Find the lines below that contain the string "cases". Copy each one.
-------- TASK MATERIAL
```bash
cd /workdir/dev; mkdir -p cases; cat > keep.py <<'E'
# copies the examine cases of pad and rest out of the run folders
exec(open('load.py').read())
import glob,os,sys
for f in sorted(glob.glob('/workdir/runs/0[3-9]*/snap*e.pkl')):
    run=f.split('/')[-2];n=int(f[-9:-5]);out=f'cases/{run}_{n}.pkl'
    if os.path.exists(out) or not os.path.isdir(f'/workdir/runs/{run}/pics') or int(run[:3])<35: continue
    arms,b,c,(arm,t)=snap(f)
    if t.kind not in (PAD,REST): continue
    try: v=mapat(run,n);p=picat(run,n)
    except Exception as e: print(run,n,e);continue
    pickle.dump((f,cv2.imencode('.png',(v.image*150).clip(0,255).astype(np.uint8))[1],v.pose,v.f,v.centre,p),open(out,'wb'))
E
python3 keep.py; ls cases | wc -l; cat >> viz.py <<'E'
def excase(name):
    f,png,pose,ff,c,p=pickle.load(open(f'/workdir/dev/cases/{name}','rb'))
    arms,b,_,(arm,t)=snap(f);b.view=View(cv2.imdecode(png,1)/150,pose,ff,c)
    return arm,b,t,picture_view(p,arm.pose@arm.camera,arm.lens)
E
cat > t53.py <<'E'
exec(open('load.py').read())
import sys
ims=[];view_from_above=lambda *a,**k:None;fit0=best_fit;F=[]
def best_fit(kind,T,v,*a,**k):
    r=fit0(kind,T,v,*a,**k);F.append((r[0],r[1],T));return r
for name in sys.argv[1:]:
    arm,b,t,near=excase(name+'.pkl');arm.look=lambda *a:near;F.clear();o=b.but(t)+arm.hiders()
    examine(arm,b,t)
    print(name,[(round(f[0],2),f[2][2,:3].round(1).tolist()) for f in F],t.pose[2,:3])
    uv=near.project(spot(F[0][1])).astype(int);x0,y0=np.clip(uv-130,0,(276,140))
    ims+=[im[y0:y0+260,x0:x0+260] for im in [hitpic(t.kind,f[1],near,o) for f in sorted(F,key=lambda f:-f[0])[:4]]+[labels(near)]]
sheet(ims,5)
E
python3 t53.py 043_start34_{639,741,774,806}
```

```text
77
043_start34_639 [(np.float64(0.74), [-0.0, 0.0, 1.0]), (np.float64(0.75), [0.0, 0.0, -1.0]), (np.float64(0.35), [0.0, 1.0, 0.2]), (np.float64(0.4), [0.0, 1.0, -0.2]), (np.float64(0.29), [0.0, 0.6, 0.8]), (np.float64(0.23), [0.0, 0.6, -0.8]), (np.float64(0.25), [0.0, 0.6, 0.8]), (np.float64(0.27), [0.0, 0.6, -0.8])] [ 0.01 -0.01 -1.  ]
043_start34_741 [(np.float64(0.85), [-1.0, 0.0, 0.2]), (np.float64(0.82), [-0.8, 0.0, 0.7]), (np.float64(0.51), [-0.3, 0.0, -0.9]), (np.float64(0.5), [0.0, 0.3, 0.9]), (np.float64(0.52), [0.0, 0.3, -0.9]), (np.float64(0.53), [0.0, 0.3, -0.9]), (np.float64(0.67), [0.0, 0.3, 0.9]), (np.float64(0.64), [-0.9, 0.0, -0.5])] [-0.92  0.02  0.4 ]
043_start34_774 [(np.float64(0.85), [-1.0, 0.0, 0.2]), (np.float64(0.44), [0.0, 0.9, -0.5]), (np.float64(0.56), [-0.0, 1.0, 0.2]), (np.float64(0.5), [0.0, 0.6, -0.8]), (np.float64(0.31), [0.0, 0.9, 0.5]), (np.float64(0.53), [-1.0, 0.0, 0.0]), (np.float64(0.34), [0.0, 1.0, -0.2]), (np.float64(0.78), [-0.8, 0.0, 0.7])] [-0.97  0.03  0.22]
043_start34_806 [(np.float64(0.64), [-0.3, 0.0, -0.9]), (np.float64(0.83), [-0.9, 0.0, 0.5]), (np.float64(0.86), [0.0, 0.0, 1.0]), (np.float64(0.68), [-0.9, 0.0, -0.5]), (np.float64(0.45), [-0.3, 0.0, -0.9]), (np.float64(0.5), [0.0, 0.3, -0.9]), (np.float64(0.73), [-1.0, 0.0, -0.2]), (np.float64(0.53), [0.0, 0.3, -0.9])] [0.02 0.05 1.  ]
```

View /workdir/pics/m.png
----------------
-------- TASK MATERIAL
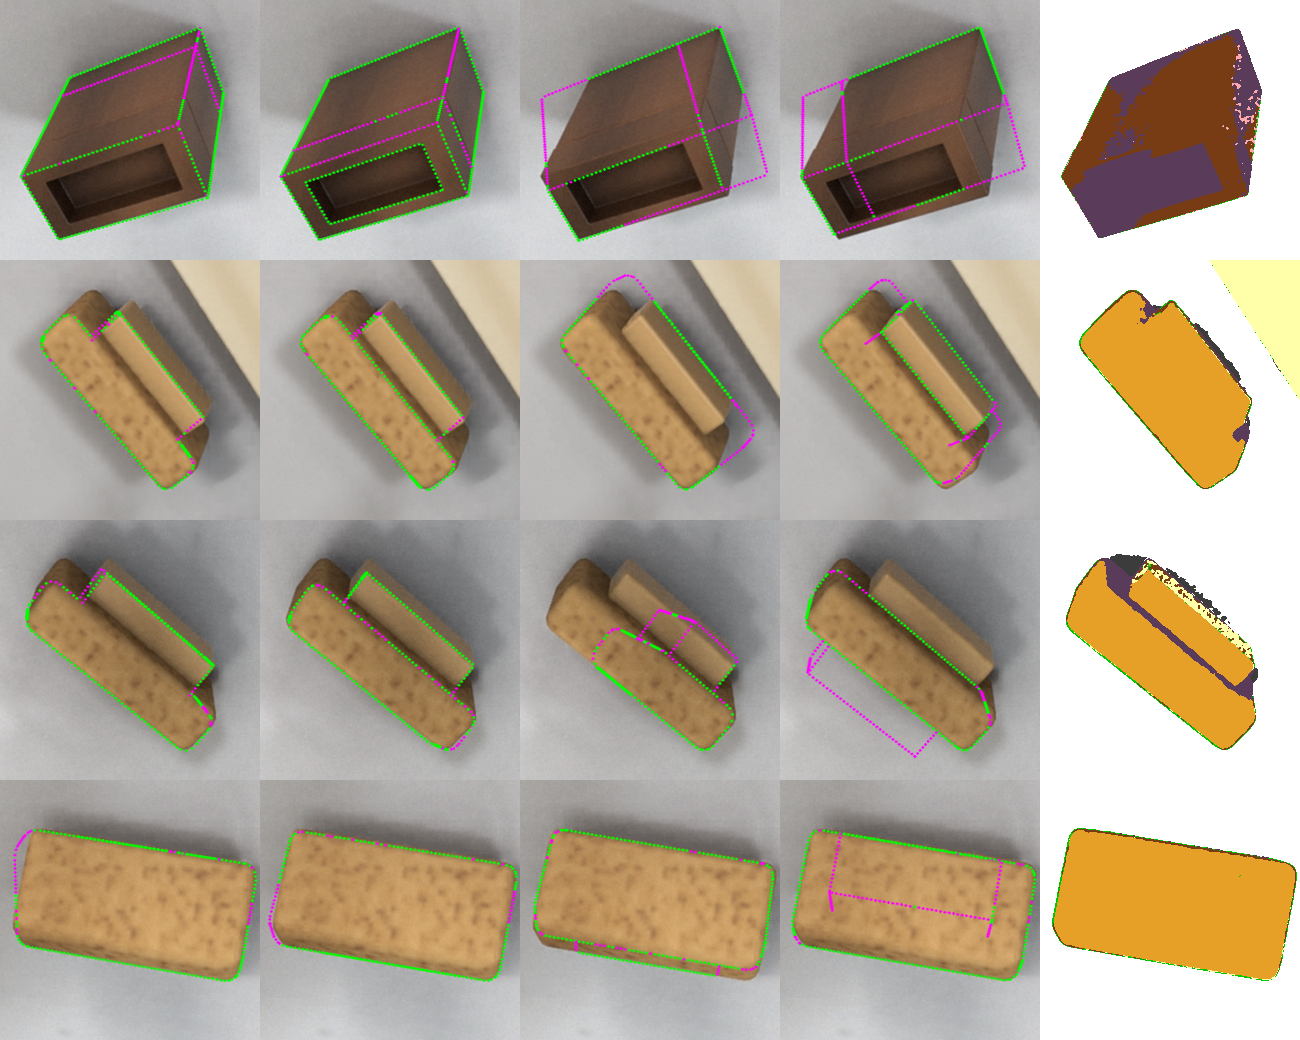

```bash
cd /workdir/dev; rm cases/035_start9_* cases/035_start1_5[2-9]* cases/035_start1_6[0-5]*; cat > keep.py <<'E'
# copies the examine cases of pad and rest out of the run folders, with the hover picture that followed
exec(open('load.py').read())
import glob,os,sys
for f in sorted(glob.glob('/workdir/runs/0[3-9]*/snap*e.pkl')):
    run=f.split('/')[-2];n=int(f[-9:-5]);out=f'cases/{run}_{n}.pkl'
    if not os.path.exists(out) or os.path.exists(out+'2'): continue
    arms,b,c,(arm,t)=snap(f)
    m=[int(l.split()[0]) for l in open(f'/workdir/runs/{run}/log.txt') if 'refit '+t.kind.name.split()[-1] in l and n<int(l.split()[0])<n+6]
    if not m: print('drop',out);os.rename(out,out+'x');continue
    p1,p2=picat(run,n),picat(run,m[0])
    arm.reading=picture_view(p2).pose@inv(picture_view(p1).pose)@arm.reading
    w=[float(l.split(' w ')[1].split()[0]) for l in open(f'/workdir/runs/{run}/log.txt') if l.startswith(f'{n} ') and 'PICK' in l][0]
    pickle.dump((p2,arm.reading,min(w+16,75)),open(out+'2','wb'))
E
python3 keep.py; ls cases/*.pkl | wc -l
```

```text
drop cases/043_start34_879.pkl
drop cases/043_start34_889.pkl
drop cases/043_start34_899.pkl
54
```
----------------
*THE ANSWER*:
cd /workdir/dev; mkdir -p cases; cat > keep.py <<'E'
# copies the examine cases of pad and rest out of the run folders
    run=f.split('/')[-2];n=int(f[-9:-5]);out=f'cases/{run}_{n}.pkl'
python3 keep.py; ls cases | wc -l; cat >> viz.py <<'E'
    f,png,pose,ff,c,p=pickle.load(open(f'/workdir/dev/cases/{name}','rb'))
cd /workdir/dev; rm cases/035_start9_* cases/035_start1_5[2-9]* cases/035_start1_6[0-5]*; cat > keep.py <<'E'
# copies the examine cases of pad and rest out of the run folders, with the hover picture that followed
    run=f.split('/')[-2];n=int(f[-9:-5]);out=f'cases/{run}_{n}.pkl'
python3 keep.py; ls cases/*.pkl | wc -l
drop cases/043_start34_879.pkl
drop cases/043_start34_889.pkl
drop cases/043_start34_899.pkl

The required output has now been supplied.